Kazakhstan’s instability poses significant risk to energy markets | Business | Economic and financial news from a German point of view | DW

Kazakhstan has been an anomaly in an otherwise volatile Central Asia. Years of stability in the country have pushed the resource-rich state’s economy to grow repeatedly over the past two decades, supported by billions of investments from global companies such as Chevron and France’s TotalEnergies.

The former state of the Soviet Union has been rocked by the worst violence it has seen in its 30 years of independence. Days of unrest – initially sparked by rising fuel prices and ultimately turning into an uprising against corruption and nepotism – prompted President Kassym-Jomart Tokayev to declare a state of emergency and call for troops to Russia and its allies to help quell the protests.

The protests and the ensuing crackdown on the world’s largest uranium exporter and a major oil and gas producer have left investors anxious, fearing that social and political unrest will undermine Kazakhstan’s reputation as a travel destination. reliable investment.

“In general, whatever administration emerges from the unrest, it will be aware that the FDI [foreign direct investment] is the goose that lays the golden eggs and won’t want to stop it from laying, ”economist Timothy Ash, an expert in the region, told DW. “It is certain that the natural resources sector will remain relatively well isolated, and it is encouraging to major disruptions in the production of energy and raw materials.

“An interesting question to ask is if the government’s efforts to quell the protests are very violent, will Western governments be pressured into applying sanctions like in Belarus. How will this impact investments in the country? Kazakhstan, ”Ash asked. “I guess the West might just take a more pragmatic approach to ESG [Environmental, Social, and Governance] given the importance of Kazakhstan to global supply chains.

World’s leading uranium producer

Kazakhstan produces more than 40% of the world’s uranium, the main fuel for nuclear reactors, making it a key player in the global transition away from fossil fuels. Many governments, including within the European Union, are stepping up efforts for nuclear energy as part of their plans to decarbonize their economies.
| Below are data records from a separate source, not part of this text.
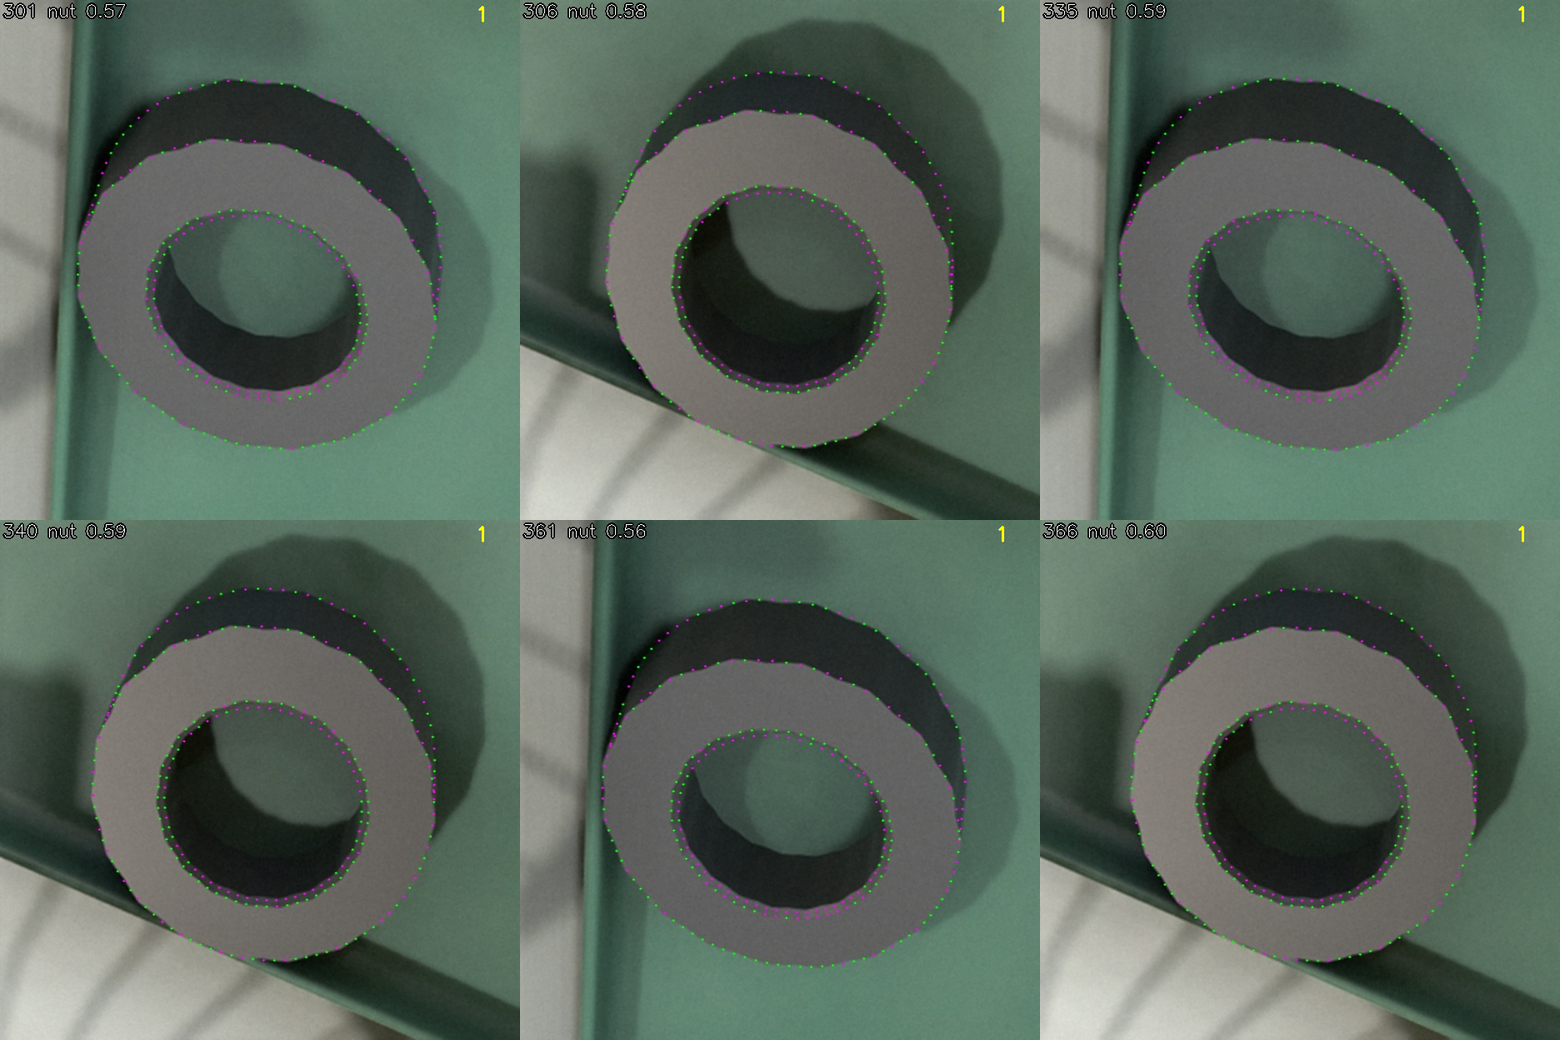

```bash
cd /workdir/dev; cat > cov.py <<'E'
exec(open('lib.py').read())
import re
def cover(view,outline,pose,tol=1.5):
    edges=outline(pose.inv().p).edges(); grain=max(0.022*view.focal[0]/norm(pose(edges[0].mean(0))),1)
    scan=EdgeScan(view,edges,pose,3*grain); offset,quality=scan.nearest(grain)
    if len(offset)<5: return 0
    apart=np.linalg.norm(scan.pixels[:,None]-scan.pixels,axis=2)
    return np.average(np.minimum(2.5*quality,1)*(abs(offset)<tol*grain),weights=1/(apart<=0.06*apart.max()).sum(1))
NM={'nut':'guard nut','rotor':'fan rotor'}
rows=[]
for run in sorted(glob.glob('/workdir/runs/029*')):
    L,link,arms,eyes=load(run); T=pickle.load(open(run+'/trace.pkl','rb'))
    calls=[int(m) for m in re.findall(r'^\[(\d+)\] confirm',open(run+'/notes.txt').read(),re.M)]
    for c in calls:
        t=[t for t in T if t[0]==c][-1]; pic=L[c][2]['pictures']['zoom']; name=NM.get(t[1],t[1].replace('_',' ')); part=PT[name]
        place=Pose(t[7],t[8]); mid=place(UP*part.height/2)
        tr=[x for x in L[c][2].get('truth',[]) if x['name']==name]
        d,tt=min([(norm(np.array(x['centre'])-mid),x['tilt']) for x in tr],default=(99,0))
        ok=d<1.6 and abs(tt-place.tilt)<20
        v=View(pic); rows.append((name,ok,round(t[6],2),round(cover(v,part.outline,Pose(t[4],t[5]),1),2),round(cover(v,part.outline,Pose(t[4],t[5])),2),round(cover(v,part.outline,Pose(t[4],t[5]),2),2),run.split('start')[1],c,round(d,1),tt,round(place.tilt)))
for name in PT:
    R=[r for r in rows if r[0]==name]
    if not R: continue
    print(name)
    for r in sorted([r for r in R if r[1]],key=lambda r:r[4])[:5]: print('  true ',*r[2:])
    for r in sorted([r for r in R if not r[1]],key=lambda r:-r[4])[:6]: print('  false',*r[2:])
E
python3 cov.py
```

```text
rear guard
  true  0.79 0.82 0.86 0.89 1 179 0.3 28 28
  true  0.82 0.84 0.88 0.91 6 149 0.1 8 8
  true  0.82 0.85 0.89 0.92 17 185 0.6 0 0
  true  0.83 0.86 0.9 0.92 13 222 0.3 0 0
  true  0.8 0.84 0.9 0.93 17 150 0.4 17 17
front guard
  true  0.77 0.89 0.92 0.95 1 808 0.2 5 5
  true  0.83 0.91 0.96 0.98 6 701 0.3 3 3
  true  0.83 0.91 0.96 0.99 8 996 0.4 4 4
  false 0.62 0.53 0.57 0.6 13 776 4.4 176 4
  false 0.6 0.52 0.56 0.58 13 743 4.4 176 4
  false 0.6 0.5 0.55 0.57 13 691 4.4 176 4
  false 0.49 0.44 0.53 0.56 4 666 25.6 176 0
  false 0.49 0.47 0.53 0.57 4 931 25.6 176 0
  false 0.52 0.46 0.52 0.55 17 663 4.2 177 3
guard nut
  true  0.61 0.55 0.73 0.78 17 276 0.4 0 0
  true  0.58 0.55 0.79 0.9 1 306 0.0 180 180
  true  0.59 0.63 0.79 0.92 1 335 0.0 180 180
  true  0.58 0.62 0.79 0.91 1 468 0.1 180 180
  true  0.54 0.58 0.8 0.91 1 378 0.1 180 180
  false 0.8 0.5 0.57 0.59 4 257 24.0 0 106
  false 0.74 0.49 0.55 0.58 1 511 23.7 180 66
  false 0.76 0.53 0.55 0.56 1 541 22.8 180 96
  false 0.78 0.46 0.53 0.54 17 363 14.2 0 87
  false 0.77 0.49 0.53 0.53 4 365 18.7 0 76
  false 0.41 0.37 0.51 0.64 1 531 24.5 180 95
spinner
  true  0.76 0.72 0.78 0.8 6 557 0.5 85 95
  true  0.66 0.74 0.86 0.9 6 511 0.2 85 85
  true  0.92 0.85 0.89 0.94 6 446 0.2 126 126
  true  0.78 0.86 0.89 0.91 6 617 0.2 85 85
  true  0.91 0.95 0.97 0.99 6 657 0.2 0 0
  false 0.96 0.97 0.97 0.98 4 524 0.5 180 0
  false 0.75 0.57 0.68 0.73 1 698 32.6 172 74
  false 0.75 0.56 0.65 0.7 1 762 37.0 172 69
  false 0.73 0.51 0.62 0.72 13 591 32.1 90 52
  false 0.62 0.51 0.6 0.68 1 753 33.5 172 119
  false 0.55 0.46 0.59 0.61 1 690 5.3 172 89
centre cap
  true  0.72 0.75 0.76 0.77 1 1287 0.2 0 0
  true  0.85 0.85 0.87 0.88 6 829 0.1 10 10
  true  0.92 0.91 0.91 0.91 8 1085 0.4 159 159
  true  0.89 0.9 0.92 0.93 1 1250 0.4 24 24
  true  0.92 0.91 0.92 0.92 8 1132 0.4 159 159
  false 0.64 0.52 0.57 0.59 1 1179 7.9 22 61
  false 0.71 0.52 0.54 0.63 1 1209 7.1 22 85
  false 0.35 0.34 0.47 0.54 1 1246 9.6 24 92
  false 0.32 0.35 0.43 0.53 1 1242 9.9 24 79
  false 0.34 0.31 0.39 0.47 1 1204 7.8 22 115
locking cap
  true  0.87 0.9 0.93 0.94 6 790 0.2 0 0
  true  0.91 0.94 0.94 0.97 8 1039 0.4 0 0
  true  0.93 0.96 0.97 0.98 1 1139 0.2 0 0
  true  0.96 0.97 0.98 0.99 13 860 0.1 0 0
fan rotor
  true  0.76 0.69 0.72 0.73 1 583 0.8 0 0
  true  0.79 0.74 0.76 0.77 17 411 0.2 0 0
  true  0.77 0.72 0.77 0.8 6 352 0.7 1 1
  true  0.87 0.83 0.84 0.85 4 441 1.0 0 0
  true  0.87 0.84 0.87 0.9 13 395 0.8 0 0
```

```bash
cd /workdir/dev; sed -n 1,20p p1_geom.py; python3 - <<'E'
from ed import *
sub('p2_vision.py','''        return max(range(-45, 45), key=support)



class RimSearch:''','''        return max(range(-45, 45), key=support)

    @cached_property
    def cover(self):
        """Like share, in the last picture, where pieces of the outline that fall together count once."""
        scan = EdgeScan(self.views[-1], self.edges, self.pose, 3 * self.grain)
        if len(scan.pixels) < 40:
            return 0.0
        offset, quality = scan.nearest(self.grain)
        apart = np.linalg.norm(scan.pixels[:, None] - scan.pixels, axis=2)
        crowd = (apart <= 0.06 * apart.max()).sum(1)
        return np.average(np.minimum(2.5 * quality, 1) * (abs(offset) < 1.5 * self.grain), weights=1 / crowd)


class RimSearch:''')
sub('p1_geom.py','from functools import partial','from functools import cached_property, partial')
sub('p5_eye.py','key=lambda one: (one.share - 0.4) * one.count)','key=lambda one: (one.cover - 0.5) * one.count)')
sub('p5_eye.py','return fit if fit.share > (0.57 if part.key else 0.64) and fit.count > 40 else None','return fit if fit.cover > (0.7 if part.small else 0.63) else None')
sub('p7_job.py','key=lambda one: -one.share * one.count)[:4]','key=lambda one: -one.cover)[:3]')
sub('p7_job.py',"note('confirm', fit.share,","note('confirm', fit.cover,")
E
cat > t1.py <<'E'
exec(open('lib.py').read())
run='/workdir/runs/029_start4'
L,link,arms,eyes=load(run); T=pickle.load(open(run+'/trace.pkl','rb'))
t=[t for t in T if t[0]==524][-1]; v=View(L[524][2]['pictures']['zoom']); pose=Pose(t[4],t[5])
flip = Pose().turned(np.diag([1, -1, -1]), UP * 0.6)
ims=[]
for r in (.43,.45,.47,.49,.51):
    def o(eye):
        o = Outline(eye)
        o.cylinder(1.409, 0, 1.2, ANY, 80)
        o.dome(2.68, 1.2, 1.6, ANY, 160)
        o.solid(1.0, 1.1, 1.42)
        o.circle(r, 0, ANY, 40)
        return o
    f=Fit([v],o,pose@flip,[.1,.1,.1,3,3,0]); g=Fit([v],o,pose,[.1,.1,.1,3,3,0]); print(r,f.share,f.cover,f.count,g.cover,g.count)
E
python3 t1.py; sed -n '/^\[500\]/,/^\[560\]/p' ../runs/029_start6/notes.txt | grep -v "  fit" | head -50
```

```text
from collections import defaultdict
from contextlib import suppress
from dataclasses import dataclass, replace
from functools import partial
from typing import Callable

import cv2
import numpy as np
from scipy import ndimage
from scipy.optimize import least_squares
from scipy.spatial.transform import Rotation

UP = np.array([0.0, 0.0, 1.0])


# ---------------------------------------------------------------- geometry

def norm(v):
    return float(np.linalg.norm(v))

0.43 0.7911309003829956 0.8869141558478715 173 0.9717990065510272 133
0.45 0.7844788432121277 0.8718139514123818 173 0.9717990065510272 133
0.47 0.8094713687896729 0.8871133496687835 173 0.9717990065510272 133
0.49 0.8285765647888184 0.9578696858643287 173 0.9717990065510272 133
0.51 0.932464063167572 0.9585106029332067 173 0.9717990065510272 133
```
State-owned company Kazatomprom, the world’s largest producer of uranium, said the unrest had so far had no impact on production or exports. However, uranium spot prices rose sharply last week as the unrest could lead to a major disruption in production.

“Any reduction in supplies from Kazakhstan will clearly be felt around the world,” said Jonathan Hinze, chairman of the nuclear fuel market consultancy UxC. “However, the nuclear fuel market is characterized by very long lead times, such that nuclear utilities and upstream nuclear fuel cycle processors all hold significant pipelines as well as strategic stocks, making them protects against short-term supply disruption. “

Cameco, a major Canadian uranium producer and partner in the Kazatomprom joint venture, has warned that any disruption in Kazakhstan could be a “major catalyst in the uranium market.”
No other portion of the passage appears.